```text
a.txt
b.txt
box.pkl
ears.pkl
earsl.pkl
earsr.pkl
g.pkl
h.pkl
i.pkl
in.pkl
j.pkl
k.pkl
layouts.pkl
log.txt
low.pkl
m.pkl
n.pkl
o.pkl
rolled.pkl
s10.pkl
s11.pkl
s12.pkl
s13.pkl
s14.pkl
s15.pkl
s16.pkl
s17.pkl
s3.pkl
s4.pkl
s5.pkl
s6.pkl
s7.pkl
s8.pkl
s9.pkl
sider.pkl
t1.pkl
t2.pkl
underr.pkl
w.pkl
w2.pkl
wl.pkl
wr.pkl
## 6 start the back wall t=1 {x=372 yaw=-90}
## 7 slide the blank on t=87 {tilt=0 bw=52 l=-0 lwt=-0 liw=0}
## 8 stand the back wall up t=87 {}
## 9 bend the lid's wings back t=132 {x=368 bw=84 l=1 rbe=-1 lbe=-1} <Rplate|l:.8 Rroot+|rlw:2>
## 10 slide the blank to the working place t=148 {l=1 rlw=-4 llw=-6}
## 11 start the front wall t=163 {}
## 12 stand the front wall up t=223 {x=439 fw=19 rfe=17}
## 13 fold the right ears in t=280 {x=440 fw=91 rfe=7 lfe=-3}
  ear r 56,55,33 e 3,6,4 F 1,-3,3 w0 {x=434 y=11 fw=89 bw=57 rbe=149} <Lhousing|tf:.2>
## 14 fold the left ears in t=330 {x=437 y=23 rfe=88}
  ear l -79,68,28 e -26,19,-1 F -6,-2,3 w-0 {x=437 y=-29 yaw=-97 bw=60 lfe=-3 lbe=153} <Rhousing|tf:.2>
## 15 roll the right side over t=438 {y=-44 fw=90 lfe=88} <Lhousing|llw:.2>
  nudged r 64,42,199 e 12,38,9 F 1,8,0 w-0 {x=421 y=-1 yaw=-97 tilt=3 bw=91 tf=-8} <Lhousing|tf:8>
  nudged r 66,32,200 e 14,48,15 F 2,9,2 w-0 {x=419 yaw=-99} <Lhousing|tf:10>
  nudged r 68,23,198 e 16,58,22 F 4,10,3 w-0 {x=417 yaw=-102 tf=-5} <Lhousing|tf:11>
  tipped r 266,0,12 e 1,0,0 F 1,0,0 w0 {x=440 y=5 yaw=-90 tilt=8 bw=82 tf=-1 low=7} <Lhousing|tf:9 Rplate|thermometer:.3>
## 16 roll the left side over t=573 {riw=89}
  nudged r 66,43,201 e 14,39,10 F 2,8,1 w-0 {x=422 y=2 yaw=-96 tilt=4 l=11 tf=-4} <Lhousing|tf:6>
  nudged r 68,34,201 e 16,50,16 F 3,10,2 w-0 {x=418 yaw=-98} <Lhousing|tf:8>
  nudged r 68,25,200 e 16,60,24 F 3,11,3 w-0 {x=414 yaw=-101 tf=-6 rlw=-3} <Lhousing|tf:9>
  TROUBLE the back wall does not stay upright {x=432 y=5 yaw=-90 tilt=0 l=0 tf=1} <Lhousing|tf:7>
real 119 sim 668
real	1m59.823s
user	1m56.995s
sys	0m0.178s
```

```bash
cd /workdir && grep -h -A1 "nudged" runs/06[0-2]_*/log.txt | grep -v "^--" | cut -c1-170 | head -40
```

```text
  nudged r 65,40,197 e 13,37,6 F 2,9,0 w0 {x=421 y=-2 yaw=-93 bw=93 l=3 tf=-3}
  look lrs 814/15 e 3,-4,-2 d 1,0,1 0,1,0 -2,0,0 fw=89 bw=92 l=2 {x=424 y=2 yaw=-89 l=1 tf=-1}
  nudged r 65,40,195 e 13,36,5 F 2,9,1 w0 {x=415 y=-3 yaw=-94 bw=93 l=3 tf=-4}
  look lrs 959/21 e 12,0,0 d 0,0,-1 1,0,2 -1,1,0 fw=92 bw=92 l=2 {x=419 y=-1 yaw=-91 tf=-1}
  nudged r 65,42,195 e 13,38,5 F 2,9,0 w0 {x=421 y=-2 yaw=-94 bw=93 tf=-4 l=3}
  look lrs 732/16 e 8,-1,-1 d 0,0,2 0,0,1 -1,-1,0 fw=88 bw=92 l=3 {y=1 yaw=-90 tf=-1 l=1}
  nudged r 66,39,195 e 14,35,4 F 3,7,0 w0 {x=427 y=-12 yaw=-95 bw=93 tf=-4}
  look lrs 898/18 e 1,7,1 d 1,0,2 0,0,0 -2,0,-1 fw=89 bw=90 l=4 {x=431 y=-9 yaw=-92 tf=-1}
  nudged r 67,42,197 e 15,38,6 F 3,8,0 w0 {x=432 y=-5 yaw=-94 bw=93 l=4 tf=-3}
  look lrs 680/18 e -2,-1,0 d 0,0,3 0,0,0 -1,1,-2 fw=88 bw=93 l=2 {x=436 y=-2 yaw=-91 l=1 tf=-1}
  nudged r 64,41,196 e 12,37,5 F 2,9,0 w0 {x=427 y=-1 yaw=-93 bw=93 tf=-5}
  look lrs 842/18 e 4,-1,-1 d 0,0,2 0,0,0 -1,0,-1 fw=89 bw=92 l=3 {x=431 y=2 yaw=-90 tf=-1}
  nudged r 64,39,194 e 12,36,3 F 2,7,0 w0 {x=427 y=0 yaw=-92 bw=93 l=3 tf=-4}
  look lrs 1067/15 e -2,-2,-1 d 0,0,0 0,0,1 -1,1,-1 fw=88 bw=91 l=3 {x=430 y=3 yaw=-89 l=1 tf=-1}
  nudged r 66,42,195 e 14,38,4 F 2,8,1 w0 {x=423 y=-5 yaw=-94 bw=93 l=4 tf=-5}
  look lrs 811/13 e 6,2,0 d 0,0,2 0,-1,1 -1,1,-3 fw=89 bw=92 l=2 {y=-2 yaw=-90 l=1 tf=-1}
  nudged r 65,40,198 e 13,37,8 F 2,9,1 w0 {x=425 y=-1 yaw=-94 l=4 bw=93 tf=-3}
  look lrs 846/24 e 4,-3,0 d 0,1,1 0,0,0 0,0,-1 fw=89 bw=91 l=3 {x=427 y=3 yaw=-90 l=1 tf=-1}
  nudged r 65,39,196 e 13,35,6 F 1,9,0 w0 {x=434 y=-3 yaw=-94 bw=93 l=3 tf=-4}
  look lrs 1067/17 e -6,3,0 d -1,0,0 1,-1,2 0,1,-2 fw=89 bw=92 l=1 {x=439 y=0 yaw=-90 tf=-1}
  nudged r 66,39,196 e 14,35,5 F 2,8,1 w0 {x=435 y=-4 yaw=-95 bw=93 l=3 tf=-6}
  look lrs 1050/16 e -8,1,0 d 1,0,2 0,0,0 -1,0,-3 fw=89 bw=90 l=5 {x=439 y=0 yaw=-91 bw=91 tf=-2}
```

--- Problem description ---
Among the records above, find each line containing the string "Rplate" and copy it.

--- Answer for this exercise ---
## 9 bend the lid's wings back t=132 {x=368 bw=84 l=1 rbe=-1 lbe=-1} <Rplate|l:.8 Rroot+|rlw:2>
  tipped r 266,0,12 e 1,0,0 F 1,0,0 w0 {x=440 y=5 yaw=-90 tilt=8 bw=82 tf=-1 low=7} <Lhousing|tf:9 Rplate|thermometer:.3>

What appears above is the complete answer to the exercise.